One of the first quantifiable differences between bottled beer and draught beer is in their preparation for packaging.  Bottled beer is pasteurized, or rapidly heated, before bottling to prevent spoilage.  This is thought to have a slight dampening effect on the fullness of the brews flavor.  Draught beer, on the other hand, does not require pasteurization before being kegged.  As a result more of the original flavor of the brewing process is retained in the final product.
 
Another area of distinction is in the mouthfeel of draught and bottled beers.  As a draught beer is released from the tap and poured into a glass the liquid experiences agitation.  This process aerates the beer, creating a foamy aromatic head.  Bottled beer, if drunk straight from the bottle, does not have an opportunity to introduce additional air and thus will not develop the aromatic or textural complexity of a draught poured beer.  However, if a bottled beer is poured into a glass, it will undergo many of the same transformations as a draught beer.

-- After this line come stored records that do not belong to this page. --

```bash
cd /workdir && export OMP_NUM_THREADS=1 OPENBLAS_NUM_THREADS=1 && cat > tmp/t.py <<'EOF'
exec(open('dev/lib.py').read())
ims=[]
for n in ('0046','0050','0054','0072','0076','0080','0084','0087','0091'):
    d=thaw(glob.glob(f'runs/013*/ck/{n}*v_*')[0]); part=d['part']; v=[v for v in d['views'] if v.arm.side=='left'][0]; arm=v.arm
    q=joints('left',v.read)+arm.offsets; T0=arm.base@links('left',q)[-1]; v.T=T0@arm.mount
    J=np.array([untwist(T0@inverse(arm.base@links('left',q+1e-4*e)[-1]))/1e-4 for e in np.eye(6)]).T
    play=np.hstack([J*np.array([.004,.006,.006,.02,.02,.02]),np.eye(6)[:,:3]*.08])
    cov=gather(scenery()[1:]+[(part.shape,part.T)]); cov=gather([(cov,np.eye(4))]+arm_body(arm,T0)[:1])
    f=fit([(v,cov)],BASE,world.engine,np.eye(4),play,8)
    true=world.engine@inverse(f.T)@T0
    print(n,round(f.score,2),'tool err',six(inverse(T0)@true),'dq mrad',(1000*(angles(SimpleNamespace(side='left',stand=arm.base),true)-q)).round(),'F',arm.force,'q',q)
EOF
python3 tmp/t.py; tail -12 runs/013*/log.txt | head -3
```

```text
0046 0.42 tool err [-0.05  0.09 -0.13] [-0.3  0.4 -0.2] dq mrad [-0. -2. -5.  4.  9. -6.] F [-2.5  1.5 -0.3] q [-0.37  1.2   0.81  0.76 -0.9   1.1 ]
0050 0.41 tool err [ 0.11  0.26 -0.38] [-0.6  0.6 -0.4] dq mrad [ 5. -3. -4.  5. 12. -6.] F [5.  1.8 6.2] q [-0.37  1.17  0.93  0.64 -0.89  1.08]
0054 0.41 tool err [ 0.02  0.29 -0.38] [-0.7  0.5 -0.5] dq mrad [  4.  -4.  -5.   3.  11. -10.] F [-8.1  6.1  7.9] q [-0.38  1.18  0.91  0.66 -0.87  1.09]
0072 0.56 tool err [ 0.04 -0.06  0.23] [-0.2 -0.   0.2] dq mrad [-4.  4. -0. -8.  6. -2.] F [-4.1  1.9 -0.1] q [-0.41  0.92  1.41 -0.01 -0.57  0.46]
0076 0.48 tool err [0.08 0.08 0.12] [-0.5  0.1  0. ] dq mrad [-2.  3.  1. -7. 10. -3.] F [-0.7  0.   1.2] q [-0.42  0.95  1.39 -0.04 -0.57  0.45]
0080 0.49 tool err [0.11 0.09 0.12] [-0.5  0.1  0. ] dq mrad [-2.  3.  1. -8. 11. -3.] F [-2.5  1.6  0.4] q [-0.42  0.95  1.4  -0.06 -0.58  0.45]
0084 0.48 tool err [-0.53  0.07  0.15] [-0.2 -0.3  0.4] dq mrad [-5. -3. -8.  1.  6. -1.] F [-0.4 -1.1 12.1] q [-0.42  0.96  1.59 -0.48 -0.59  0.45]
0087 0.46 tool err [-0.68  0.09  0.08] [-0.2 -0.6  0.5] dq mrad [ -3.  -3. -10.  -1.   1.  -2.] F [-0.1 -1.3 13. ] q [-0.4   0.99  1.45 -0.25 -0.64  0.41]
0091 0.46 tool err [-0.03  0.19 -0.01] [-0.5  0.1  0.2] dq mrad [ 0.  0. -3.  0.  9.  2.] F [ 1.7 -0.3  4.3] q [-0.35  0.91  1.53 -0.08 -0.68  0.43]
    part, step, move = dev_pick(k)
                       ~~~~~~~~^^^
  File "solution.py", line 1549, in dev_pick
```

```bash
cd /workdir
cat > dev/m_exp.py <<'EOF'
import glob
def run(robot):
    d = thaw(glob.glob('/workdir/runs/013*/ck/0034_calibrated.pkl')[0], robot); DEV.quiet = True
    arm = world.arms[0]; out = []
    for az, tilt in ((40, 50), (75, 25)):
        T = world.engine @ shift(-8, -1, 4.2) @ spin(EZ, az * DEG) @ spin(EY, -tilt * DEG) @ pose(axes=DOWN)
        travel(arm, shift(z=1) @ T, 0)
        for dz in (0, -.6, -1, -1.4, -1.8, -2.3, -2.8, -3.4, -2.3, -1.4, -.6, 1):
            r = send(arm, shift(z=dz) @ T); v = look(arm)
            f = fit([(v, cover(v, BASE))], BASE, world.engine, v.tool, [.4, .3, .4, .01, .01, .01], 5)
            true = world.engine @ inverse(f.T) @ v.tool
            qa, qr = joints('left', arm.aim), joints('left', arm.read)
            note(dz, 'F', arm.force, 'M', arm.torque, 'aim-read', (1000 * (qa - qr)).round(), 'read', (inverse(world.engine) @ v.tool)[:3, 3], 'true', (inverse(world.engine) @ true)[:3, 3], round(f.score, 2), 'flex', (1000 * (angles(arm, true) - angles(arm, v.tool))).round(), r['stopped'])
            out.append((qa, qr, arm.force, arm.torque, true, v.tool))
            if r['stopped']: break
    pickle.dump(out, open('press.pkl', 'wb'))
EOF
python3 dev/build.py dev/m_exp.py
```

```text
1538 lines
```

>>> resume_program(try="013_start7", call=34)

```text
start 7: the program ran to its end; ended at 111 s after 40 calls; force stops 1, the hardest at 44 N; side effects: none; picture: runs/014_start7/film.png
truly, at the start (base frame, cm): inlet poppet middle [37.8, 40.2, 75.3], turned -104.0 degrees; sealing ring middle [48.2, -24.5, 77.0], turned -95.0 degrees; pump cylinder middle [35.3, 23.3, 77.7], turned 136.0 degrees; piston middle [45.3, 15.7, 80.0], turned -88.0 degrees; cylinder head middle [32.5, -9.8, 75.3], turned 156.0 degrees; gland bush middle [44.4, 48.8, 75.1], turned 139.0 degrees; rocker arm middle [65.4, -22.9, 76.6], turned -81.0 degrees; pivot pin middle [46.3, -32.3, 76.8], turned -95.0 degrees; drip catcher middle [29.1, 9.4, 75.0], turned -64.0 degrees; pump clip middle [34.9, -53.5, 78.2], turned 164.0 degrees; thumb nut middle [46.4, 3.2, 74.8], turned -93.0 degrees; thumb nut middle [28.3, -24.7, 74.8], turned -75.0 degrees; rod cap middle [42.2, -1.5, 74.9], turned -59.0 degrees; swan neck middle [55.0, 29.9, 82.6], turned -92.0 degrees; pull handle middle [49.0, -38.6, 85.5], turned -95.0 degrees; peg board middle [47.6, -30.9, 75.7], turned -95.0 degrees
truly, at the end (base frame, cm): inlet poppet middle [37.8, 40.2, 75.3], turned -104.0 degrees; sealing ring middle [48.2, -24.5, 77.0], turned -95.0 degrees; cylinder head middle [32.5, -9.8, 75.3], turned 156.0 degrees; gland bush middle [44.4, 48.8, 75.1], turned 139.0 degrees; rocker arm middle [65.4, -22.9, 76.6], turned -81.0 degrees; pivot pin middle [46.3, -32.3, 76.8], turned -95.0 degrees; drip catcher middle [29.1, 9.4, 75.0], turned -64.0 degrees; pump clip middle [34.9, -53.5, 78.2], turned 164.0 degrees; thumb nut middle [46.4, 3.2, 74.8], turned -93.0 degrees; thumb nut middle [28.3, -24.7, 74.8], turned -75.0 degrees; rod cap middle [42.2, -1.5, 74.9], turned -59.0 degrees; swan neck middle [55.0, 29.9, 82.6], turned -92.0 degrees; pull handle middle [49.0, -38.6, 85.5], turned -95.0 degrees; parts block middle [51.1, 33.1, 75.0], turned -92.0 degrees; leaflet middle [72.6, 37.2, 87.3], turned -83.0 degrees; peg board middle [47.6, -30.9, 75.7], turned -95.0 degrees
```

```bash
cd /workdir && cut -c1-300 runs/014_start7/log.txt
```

One area in which draught beer occasionally disappoints is related to the maintenance of the tap lines.  If the equipment is not properly cared for bacteria and mold can develop in the lines or pipes and produce unpleasant flavors in the beer.  The flavor of bottled beer can also be negatively affected based upon its exposure to sunlight.  Clear and green glass bottles in particularly allow too much sun to penetrate the beer which can cause the beer to oxidize more quickly.

Whatever people’s preference might be there are qualities to enjoy in both bottled and draught beers - the most important thing is that they are stored and poured properly.